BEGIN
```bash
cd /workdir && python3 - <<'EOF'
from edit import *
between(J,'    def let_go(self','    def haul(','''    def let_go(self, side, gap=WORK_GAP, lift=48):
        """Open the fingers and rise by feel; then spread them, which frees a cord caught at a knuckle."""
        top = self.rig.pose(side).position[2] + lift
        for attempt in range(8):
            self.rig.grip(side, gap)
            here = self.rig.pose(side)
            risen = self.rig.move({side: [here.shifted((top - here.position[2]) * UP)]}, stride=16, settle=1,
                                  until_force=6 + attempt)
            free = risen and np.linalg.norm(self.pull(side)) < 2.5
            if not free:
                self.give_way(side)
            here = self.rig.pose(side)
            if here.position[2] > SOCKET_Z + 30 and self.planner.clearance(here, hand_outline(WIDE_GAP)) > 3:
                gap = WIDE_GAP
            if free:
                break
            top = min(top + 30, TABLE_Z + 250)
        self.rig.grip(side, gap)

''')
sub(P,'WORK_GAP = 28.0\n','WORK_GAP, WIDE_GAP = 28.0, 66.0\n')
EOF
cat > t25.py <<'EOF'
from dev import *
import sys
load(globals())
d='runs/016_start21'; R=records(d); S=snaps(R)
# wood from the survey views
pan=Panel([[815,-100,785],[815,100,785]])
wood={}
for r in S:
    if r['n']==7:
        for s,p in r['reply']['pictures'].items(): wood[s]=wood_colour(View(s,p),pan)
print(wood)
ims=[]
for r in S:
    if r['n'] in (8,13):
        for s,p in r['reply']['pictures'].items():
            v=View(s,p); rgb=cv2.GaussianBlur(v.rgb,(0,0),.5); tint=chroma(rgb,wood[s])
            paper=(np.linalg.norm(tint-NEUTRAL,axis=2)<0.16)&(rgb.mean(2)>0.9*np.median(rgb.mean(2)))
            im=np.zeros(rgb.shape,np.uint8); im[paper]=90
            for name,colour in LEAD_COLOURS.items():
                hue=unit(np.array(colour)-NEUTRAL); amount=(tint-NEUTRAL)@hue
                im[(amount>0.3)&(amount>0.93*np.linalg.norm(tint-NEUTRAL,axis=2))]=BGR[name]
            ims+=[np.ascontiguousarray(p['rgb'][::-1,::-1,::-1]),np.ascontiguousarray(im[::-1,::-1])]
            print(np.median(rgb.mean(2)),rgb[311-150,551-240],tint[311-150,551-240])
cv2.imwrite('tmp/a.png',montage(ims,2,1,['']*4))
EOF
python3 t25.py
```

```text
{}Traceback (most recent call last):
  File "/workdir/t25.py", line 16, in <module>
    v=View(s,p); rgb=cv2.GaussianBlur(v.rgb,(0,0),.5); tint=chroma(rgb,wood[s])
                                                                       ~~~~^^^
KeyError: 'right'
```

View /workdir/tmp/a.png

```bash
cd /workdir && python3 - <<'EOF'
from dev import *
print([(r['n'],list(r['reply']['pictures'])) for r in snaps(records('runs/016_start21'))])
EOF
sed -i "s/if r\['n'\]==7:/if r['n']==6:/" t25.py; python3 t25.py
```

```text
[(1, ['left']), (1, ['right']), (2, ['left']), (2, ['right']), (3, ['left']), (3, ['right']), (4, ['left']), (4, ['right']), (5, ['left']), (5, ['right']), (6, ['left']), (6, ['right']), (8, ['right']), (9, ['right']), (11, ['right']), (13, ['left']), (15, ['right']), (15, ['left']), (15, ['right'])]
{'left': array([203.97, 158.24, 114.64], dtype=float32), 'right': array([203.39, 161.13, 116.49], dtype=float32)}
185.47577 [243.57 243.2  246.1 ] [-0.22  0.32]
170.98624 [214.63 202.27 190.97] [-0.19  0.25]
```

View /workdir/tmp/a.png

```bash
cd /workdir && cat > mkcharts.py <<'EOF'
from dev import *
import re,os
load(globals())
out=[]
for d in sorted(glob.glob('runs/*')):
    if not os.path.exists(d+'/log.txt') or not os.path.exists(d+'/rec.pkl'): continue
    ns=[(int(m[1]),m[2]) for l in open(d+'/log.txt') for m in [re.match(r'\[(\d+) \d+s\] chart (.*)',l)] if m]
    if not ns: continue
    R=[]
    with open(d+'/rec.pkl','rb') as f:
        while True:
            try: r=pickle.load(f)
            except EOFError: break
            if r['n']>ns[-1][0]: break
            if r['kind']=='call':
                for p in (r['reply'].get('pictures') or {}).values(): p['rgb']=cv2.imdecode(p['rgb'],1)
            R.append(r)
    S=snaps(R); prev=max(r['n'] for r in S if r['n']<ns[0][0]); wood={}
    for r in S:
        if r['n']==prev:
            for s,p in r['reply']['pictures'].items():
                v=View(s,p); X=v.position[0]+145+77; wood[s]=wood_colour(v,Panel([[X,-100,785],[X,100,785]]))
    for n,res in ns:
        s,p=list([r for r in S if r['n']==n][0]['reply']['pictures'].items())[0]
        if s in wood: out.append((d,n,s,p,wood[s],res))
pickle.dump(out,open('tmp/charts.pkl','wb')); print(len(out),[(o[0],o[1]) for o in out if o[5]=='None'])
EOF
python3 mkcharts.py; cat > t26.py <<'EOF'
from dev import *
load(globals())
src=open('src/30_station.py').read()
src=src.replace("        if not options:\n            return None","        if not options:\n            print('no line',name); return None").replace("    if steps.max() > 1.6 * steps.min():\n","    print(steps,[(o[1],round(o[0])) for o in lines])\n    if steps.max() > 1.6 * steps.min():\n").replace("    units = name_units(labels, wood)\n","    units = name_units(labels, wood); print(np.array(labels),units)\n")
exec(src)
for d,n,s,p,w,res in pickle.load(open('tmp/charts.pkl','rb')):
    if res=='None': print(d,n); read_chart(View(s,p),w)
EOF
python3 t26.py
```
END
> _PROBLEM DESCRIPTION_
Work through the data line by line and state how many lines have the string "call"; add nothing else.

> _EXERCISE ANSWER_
2